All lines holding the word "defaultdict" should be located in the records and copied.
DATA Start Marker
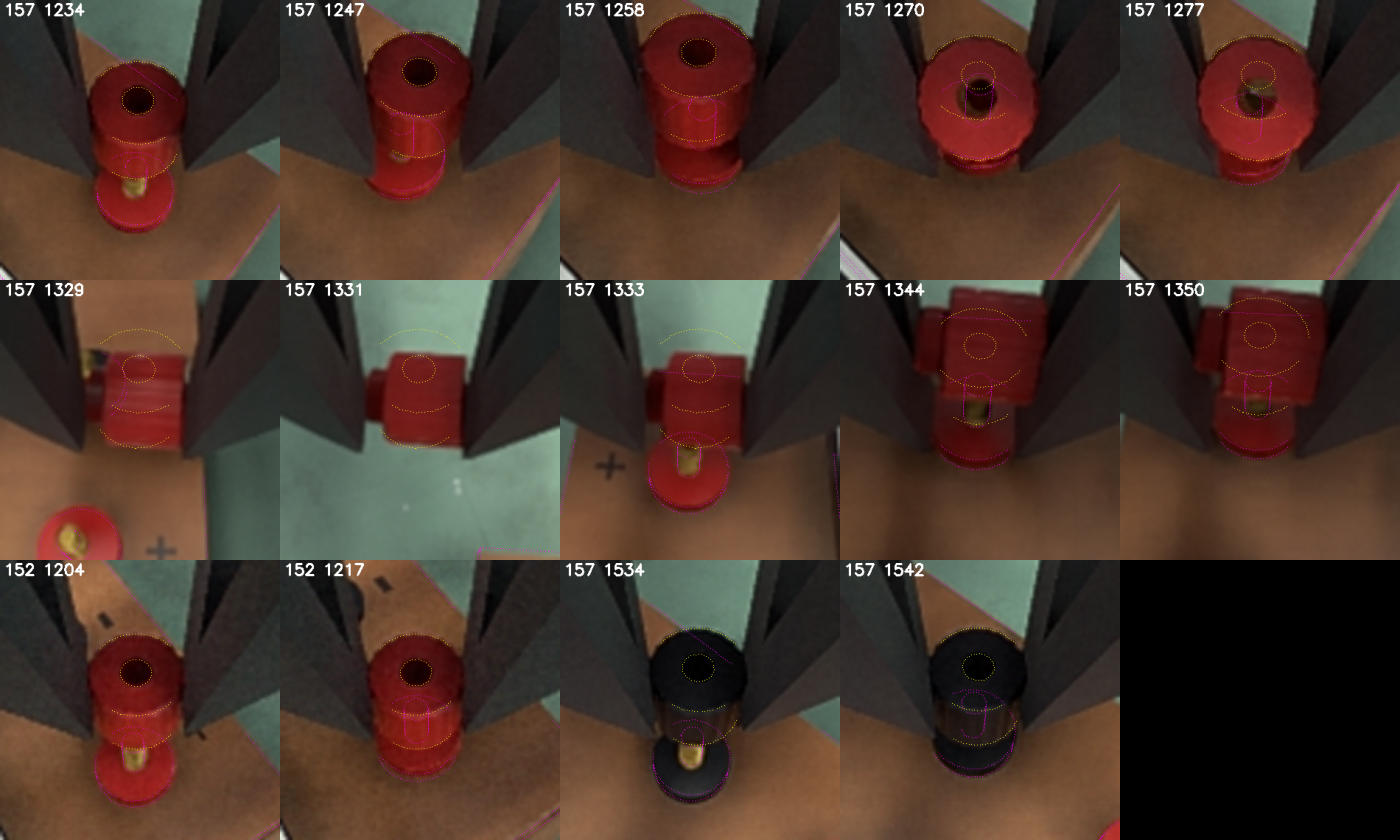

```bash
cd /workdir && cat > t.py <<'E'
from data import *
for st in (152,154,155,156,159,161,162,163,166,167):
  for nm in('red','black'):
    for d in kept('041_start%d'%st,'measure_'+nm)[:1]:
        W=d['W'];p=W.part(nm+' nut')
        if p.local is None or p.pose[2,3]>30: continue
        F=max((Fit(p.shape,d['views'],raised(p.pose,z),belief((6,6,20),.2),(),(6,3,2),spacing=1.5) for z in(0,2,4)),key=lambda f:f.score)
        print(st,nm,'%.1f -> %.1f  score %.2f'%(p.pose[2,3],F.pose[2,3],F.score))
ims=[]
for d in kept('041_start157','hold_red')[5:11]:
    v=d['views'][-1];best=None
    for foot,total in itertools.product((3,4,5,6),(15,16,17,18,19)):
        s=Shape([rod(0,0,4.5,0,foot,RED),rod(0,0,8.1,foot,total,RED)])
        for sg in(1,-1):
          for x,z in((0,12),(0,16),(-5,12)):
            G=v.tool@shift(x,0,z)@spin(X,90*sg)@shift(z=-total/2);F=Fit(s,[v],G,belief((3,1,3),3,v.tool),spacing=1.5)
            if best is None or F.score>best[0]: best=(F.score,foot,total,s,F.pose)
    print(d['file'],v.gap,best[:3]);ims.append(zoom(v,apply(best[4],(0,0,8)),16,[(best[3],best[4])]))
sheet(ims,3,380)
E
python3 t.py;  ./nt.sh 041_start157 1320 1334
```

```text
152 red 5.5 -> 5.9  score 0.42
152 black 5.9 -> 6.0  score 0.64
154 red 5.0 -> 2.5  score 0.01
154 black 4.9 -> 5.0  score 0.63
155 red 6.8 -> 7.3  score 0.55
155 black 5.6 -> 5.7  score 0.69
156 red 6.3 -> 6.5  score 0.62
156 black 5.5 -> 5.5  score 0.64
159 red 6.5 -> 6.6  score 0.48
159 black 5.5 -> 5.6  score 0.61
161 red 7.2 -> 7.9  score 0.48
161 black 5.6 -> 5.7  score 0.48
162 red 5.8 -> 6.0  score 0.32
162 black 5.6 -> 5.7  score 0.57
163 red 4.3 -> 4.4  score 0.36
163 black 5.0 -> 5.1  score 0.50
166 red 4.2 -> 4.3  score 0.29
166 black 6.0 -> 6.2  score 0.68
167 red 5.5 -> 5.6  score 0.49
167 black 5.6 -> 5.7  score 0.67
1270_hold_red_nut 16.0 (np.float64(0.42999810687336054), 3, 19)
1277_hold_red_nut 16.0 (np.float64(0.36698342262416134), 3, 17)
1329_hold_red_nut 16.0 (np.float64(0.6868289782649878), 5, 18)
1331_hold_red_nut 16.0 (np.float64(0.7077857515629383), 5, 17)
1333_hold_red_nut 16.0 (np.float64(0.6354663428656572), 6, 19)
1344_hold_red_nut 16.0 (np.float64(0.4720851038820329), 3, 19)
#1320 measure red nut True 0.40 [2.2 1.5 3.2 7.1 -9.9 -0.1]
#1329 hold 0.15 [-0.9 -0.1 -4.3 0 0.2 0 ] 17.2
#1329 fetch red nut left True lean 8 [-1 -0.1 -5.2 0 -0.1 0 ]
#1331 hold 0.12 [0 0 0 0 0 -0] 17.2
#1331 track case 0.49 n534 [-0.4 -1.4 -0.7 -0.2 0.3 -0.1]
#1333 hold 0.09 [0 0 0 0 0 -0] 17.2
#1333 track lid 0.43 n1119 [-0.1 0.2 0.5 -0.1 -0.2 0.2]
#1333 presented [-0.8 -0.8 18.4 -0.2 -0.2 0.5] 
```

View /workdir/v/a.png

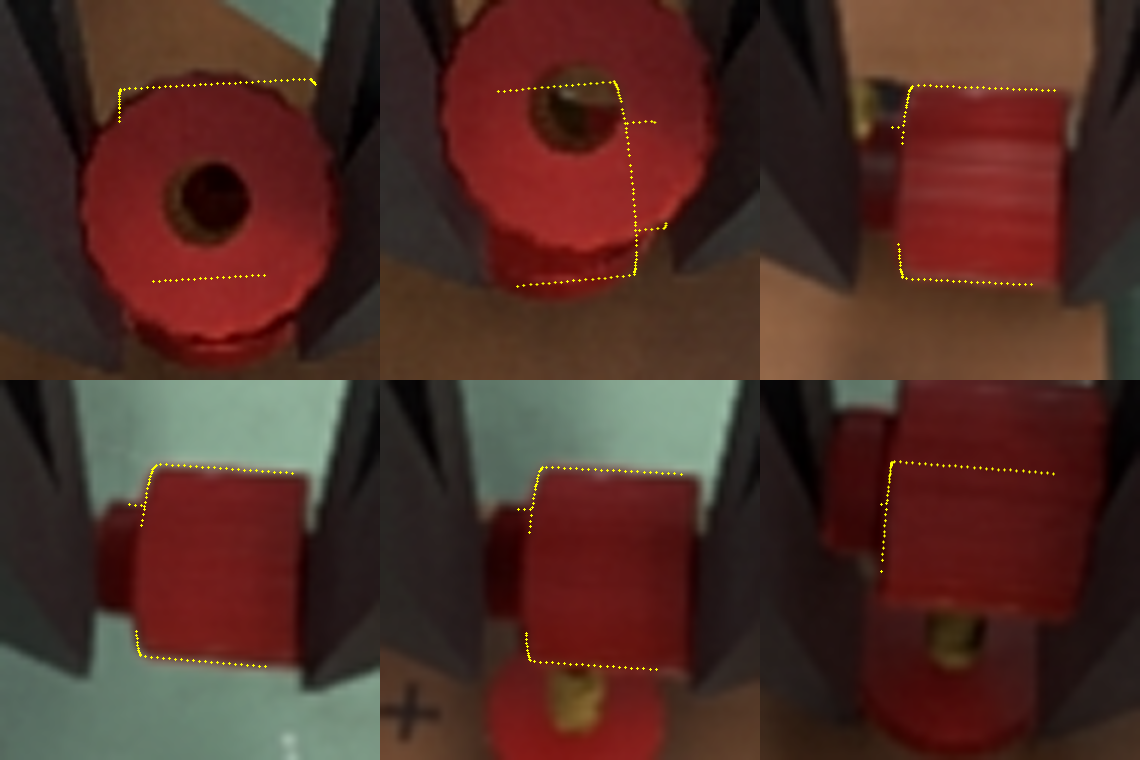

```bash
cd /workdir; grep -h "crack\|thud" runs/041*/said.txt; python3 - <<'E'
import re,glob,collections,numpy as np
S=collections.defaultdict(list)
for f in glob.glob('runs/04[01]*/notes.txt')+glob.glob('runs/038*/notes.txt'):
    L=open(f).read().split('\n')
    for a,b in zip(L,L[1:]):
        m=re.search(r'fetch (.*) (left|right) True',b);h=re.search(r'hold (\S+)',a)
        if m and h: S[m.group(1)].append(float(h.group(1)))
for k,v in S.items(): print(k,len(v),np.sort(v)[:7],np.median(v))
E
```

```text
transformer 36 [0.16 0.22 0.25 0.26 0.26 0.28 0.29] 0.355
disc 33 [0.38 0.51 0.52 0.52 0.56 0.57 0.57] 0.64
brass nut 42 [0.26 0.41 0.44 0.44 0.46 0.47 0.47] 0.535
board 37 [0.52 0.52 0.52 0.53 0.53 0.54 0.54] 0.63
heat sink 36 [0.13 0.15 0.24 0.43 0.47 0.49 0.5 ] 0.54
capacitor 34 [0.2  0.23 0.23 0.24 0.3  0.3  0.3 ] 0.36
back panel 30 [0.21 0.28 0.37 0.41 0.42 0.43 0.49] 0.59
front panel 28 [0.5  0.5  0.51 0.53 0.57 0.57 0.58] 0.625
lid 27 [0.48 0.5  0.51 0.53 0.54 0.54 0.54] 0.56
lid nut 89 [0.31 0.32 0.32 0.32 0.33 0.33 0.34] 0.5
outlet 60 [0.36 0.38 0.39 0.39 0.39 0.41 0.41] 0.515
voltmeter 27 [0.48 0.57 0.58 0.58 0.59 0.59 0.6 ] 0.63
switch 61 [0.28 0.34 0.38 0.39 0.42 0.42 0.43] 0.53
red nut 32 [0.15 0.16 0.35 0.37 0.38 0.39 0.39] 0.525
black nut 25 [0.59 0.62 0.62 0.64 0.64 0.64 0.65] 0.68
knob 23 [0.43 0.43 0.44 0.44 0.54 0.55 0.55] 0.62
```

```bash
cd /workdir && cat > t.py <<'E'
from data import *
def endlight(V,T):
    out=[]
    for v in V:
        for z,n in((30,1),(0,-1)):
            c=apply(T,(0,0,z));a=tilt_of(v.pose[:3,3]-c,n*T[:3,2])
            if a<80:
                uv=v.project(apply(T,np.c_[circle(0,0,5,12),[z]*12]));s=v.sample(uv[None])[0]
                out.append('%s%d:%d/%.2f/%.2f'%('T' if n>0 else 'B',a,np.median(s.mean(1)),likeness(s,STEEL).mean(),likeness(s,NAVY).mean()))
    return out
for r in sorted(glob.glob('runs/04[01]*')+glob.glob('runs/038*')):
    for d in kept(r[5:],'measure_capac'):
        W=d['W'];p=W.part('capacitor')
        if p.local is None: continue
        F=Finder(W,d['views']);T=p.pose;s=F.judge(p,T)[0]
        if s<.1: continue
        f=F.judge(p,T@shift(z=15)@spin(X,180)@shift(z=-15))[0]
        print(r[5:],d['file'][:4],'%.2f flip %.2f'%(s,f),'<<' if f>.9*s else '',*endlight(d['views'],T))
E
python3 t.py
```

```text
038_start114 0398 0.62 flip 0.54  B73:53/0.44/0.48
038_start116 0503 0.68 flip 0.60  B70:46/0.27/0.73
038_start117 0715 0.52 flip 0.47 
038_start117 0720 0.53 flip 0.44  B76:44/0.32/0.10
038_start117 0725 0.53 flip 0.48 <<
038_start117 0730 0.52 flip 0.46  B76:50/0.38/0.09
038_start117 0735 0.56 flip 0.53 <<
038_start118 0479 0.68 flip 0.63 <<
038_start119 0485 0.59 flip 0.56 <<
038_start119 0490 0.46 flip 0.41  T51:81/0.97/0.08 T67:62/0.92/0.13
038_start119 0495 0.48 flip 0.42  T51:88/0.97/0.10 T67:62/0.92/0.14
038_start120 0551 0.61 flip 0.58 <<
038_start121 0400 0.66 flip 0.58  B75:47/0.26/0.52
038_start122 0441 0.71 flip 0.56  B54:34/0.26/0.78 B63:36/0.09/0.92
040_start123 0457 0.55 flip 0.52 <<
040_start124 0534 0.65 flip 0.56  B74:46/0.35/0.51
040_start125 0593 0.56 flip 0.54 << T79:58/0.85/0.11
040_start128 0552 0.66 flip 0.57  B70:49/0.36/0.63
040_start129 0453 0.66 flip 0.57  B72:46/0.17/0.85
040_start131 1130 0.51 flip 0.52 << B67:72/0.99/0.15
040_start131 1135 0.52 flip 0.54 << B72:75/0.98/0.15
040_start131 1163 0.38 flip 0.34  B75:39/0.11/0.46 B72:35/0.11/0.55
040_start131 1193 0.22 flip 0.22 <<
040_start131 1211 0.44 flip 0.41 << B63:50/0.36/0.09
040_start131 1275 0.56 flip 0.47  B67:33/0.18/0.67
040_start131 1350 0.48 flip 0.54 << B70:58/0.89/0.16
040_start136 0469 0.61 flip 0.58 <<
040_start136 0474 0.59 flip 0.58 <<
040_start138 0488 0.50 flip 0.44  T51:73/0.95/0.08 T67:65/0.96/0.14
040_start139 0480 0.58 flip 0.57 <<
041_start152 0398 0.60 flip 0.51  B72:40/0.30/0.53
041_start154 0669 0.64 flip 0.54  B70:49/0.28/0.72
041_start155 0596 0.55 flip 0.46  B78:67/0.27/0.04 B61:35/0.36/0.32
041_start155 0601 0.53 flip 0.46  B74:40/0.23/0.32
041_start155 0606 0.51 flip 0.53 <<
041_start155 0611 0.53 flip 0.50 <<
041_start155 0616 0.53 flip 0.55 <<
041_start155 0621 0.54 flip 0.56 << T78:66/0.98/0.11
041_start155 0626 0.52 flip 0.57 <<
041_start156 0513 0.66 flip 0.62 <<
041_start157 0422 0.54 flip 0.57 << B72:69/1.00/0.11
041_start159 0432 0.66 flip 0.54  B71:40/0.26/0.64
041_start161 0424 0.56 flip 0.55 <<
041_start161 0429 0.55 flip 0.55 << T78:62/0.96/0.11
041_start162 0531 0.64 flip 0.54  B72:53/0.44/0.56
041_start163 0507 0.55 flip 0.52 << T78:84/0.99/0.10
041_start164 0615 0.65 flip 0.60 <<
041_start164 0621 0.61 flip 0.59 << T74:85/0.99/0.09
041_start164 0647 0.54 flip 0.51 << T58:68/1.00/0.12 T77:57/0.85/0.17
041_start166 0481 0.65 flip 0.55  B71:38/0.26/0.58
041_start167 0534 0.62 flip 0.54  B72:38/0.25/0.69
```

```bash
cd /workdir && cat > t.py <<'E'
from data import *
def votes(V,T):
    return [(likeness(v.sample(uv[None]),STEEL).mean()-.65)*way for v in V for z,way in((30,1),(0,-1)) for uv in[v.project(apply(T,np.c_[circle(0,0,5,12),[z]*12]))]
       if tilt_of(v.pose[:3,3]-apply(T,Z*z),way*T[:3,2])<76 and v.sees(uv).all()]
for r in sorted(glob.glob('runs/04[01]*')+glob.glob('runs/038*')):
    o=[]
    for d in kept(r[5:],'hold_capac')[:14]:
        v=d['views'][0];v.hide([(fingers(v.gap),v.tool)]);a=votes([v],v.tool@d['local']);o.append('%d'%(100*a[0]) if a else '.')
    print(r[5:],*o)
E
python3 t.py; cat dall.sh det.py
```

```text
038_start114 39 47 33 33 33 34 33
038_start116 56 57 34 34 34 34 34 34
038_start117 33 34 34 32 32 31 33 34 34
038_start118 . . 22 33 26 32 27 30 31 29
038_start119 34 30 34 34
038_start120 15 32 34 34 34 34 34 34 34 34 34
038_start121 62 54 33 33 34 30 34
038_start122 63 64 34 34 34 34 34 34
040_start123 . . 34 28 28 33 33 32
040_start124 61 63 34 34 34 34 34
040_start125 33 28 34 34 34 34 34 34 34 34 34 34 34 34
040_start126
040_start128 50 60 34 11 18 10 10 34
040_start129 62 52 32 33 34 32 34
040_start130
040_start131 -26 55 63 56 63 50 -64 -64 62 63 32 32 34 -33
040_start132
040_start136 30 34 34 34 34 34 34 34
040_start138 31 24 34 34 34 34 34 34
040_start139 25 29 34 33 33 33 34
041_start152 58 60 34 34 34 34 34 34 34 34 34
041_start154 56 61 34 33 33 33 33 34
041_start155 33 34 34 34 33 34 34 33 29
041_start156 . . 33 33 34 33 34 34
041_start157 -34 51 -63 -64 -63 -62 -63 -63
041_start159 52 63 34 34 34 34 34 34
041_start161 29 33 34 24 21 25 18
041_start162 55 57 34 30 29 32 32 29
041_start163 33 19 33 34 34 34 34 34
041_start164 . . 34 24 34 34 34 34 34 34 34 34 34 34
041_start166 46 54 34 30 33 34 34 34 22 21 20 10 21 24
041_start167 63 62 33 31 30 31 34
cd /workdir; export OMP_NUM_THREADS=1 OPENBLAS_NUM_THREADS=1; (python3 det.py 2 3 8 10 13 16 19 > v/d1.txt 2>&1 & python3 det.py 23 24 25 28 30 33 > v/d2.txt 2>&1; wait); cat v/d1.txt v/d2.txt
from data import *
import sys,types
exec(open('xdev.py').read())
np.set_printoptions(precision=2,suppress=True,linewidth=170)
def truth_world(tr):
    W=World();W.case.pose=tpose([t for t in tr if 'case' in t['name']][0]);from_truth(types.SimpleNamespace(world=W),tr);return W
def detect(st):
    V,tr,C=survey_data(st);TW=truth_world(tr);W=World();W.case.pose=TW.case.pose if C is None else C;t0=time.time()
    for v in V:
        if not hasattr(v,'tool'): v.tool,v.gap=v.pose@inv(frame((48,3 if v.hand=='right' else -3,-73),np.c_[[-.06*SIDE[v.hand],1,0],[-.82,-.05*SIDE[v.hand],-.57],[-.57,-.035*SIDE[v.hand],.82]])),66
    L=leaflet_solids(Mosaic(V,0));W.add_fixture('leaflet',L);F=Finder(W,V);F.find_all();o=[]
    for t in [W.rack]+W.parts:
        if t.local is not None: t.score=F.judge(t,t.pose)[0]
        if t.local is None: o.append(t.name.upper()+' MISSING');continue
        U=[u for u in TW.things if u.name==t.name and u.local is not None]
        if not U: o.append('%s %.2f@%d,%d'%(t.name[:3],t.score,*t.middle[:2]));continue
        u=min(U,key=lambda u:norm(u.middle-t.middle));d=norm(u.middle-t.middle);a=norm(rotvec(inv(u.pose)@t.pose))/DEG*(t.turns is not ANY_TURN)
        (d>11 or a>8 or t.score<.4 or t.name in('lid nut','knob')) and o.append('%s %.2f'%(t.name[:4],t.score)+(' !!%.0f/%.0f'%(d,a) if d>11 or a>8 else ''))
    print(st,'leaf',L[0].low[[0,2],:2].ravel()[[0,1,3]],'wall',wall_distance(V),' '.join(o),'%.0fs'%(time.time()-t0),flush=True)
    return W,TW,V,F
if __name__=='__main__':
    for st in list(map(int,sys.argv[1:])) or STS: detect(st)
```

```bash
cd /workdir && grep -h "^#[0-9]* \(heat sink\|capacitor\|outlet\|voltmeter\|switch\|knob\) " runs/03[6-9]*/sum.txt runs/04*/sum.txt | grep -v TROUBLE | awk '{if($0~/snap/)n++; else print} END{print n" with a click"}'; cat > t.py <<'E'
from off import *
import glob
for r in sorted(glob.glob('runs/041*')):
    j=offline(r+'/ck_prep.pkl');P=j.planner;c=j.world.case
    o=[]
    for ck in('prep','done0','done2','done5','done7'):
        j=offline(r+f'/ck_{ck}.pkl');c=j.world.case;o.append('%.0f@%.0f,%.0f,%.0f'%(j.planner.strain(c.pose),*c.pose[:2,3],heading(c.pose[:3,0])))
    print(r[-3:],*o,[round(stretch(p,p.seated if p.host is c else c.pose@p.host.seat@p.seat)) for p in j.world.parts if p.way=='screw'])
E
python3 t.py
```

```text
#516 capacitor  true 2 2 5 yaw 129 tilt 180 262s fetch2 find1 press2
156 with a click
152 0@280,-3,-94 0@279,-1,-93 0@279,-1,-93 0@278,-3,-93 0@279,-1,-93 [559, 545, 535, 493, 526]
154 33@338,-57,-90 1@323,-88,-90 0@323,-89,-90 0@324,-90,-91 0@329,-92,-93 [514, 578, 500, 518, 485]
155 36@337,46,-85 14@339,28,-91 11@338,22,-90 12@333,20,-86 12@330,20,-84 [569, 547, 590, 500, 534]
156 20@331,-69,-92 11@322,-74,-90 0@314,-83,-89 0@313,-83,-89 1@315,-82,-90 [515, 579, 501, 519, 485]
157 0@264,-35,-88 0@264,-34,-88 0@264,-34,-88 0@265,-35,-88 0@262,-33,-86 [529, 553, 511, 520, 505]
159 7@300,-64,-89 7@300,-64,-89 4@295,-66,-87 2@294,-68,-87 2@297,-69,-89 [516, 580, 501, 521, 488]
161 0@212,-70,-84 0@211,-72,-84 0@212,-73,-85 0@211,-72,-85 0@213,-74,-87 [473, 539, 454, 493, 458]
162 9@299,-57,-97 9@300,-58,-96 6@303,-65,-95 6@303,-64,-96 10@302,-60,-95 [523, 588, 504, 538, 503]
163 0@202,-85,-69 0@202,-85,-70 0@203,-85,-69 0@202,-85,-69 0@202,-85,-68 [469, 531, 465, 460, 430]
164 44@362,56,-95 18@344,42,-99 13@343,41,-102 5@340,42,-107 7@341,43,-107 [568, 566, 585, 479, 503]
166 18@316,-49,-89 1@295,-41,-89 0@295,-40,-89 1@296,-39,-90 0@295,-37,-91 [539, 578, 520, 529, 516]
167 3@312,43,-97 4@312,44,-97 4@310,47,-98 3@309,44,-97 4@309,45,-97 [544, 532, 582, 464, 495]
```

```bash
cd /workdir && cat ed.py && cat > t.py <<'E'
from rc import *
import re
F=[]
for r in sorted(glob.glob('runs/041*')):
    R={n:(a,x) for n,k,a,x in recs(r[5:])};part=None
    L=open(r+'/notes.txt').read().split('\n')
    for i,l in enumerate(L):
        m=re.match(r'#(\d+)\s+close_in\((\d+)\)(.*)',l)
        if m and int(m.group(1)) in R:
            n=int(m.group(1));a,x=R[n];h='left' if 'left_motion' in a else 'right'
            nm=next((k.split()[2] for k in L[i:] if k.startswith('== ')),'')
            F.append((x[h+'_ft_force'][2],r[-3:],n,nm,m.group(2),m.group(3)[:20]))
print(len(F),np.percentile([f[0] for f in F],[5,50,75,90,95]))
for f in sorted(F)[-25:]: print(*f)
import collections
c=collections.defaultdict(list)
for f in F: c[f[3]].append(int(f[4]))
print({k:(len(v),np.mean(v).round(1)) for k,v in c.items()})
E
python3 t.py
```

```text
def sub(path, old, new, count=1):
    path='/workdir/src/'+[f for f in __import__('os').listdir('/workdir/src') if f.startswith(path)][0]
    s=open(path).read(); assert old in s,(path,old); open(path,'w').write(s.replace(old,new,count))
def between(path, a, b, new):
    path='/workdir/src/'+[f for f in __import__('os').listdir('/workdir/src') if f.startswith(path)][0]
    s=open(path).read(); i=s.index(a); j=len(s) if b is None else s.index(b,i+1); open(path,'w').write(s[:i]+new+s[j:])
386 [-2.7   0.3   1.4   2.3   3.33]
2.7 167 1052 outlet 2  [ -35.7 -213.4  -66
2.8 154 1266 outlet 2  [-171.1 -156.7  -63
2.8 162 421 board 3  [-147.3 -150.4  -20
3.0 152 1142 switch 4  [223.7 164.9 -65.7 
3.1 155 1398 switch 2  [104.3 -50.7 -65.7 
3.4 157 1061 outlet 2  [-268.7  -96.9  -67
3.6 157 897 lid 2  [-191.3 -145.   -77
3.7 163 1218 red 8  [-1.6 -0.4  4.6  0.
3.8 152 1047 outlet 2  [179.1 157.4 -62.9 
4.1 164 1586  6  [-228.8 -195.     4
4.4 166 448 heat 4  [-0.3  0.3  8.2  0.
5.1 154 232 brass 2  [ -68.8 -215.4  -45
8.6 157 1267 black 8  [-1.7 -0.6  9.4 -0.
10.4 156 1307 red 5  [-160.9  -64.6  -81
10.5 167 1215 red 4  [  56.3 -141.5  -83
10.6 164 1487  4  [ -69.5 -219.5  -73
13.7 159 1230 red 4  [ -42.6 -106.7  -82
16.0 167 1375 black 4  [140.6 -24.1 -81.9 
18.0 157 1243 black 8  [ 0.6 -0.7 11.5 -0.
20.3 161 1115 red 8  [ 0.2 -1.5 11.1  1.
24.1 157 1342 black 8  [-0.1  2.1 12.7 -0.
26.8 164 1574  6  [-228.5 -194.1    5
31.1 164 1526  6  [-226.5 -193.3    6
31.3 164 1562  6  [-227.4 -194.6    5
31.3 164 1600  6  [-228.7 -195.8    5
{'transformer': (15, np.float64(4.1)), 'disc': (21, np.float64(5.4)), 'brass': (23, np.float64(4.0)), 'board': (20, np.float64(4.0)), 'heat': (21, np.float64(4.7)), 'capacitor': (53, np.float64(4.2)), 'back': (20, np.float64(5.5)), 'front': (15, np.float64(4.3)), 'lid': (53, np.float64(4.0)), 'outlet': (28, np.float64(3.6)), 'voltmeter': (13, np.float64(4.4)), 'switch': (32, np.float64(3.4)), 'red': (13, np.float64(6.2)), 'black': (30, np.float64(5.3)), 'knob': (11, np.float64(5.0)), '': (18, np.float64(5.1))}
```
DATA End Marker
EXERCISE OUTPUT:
S=collections.defaultdict(list)
c=collections.defaultdict(list)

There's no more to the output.